Arts reviews with a bite

Theatre

The lightest element

Hampstead Theatre, London

4/5

Brightness of stars

Stella Feehily’s sensitive play brings to life the brilliant and extraordinary achievements of Cecilia Payne-Gaposchkin, one of the most eminent astronomers of her time. And what a time it was: women were not as yet allowed to complete PhDs at Cambridge University, or hold professorships at Harvard, or be taken seriously as scientists.

The lightest element
Maureen Beattie in The lightest element at the Hampstead Theatre (Credit Mark Douet)
Maureen Beattie in The lightest element at the Hampstead Theatre (Credit Mark Douet)

Born in England in 1900, and having completed her degree at Cambridge, Payne-Gaposchkin had to move to the United States in 1923 to be able to pursue post-graduate study and was the first person to earn a PhD in astronomy from Radcliffe College of Harvard University in 1925. Furthermore she made a remarkable discovery that stars were mainly made of hydrogen and helium which contradicted the scientific consensus at the time. She presented these conclusions in her thesis, only to be rejected by the famous astronomer Henry Norris Russell who succeeded in claiming this discovery as his own a few years later when he managed to catch up with her thinking.

Payne-Gaposchkin commented on Russell’s initial rejection of her work in her autobiography: “I was to blame for not having pressed my point. I had given in to Authority when I believed I was right. That is another example of How Not To Do Research. I note it here as a warning to the young. If you are sure of your facts, you should defend your position.”

Maureen Beattie in rehearsal (Credit Mark Douet)

The lightest element from the title is hydrogen, but it also refers to the way Payne-Gaposchkin was treated by male colleagues. Without the support of Harlow Shapley, the Director of the Harvard College Observatory, and Donald Menzel who succeeded him, she may not have managed to eventually achieve the recognition that she was due. It was only in 1956, after more than 30 years at Harvard, that she was appointed a full professor and became the first woman to hold this position at Harvard.

The play, deftly directed by Alice Hamilton, mainly concentrates on the time in 1956 when Payne-Gaposchkin, played by the excellent Maureen Beattie, was finally at the cusp of achieving recognition and was in the running to become chairman of the astronomy department at Harvard. Payne-Gaposchkin’s presence is portrayed as confident, rational, no-nonsense, ambitious, resilient, slightly matronly but witty, and more than capable of holding her own in the overwhelmingly male-dominated world of astronomy. In her plight for respect the viewer can easily recognise the situation of many contemporary women.

It is the two other female characters in the play that allow us access to the private persona of the professor. The first is another brilliant mind, Payne-Gaposchkin’s assistant, played by Rina Mahoney, who is highly respectful and protective of her Mrs G. The other is a young woman writing for the student newspaper played by Annie Kingsnorth. She wants to write a profile of Payne-Gaposchkin, but is manipulated by her boyfriend to stitch up the professor as a communist, which would adversely affect her chances of being elected chairman.

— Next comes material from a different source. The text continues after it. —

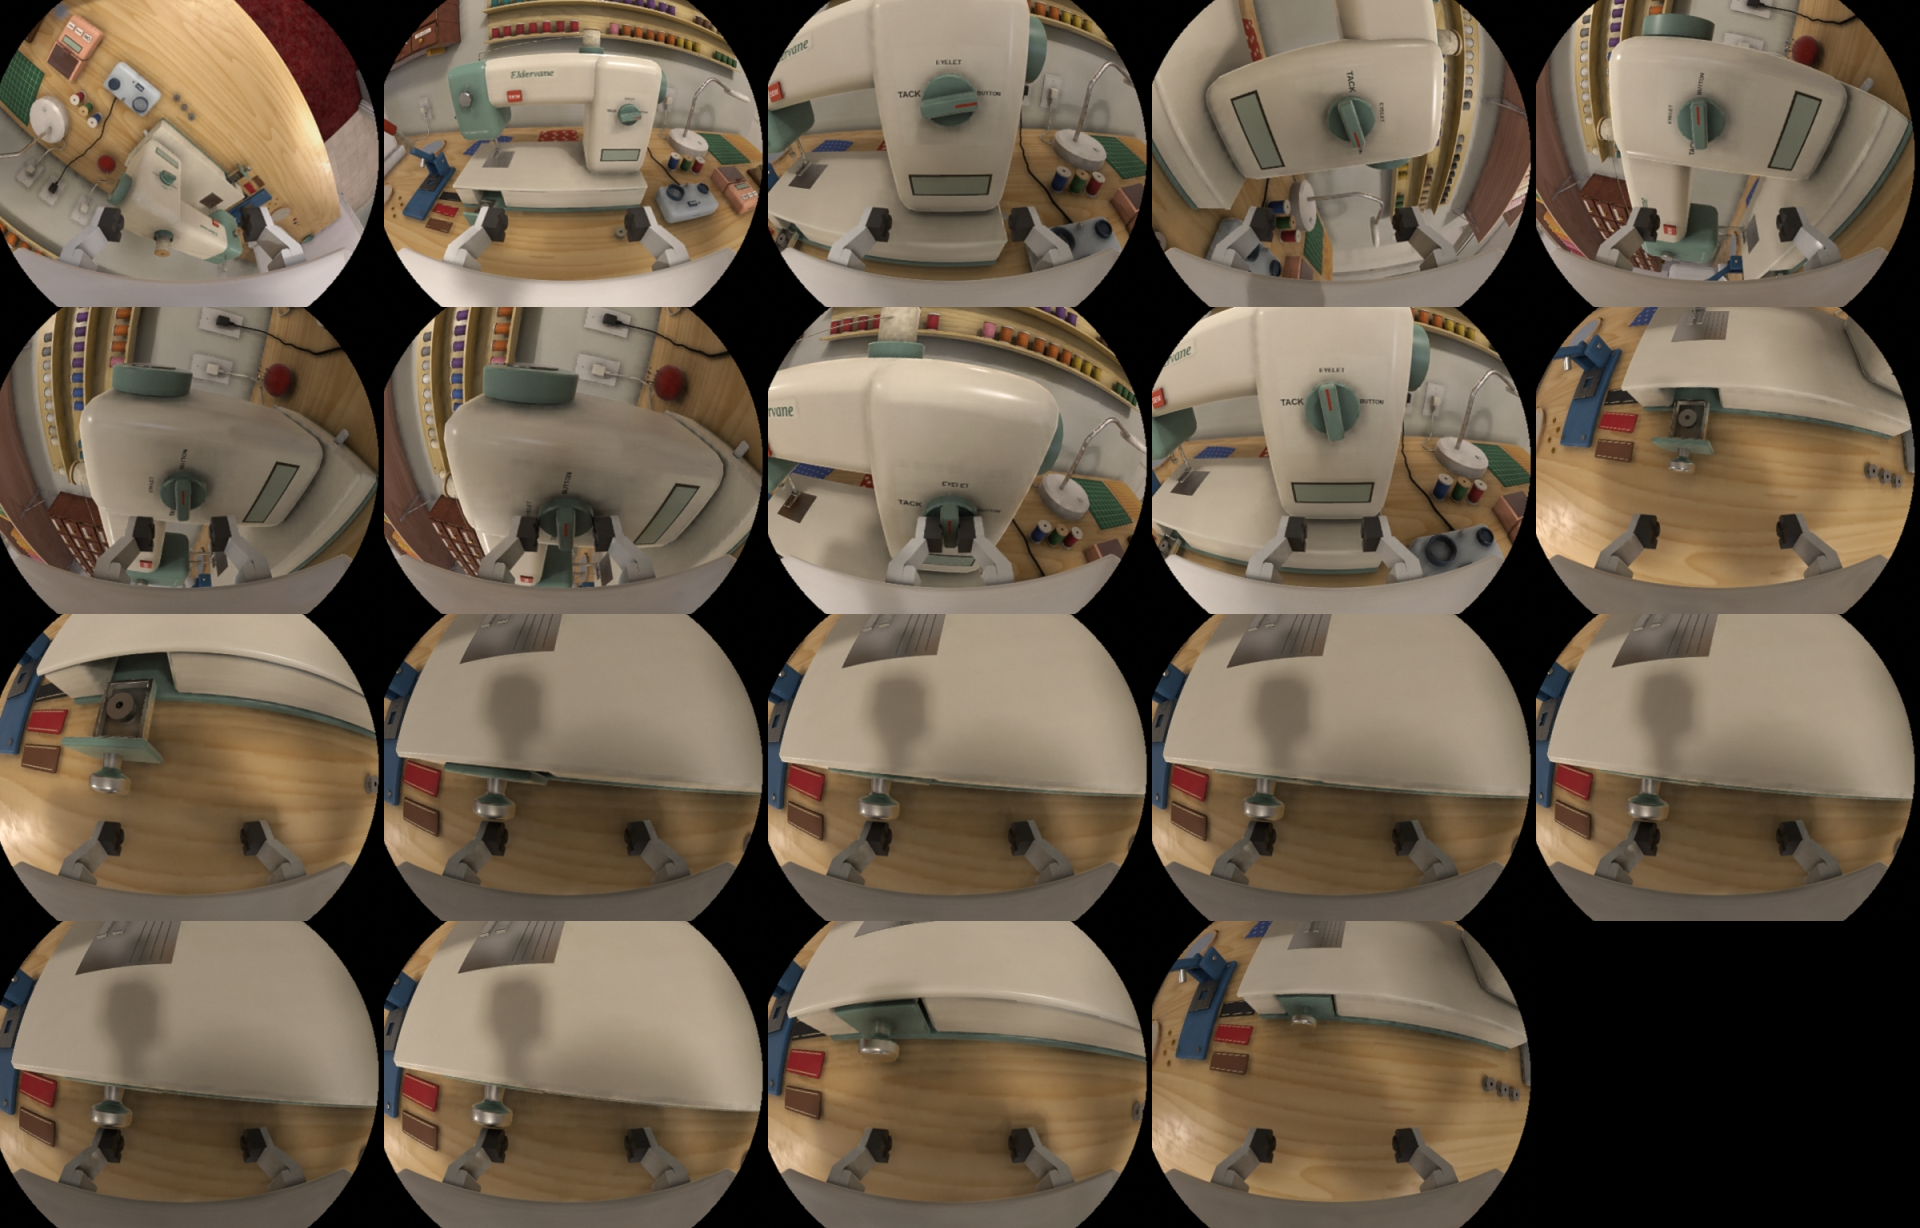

The lightest element at the Hampstead Theatre (Credit Mark Douet)

The culmination of the play, the meeting at which the appointment of the chairman is decided by a group of male astronomy professors, is a spectacle of cringeworthy misogyny. Of its time, but also of our time, it would not be out of place in any boardroom today. The men bring up every known cliché as an argument why a woman should not be appointed to the role. Even the ‘man’ in the chairman is maliciously pointed out as proof that obviously only a man could hold this position. (At the very least in those days they didn’t use the awful expression ‘chairperson’.) Payne-Gaposchkin gate-crashes the meeting and presents her credentials calmly and sensibly, reassuring the old men that she would not seek to replace them. In the end, pressed by the current chairman and having insulted Payne-Gaposchkin as thoroughly as possible, they concede to the appointment out of sheer laziness.

In an ironic turn of events, Payne-Gaposchkin was awarded the Henry Norris Russell Prize from the American Astronomical Society in 1976 for a lifetime of excellence in astronomic research. This is the same Henry Norris Russell who rejected her groundbreaking discovery years back. Her acceptance speech in which she discusses the excitement of scientific work and acknowledges other women astronomers opens and closes the play.

It is difficult creating dramatic material from the dry and serious back-stabbing world of science and academia and a woman’s quest to find her rightful place within it. Nevertheless Stella Feehily’s play humbly succeeds in bringing to light an interesting trailblazing figure of the past.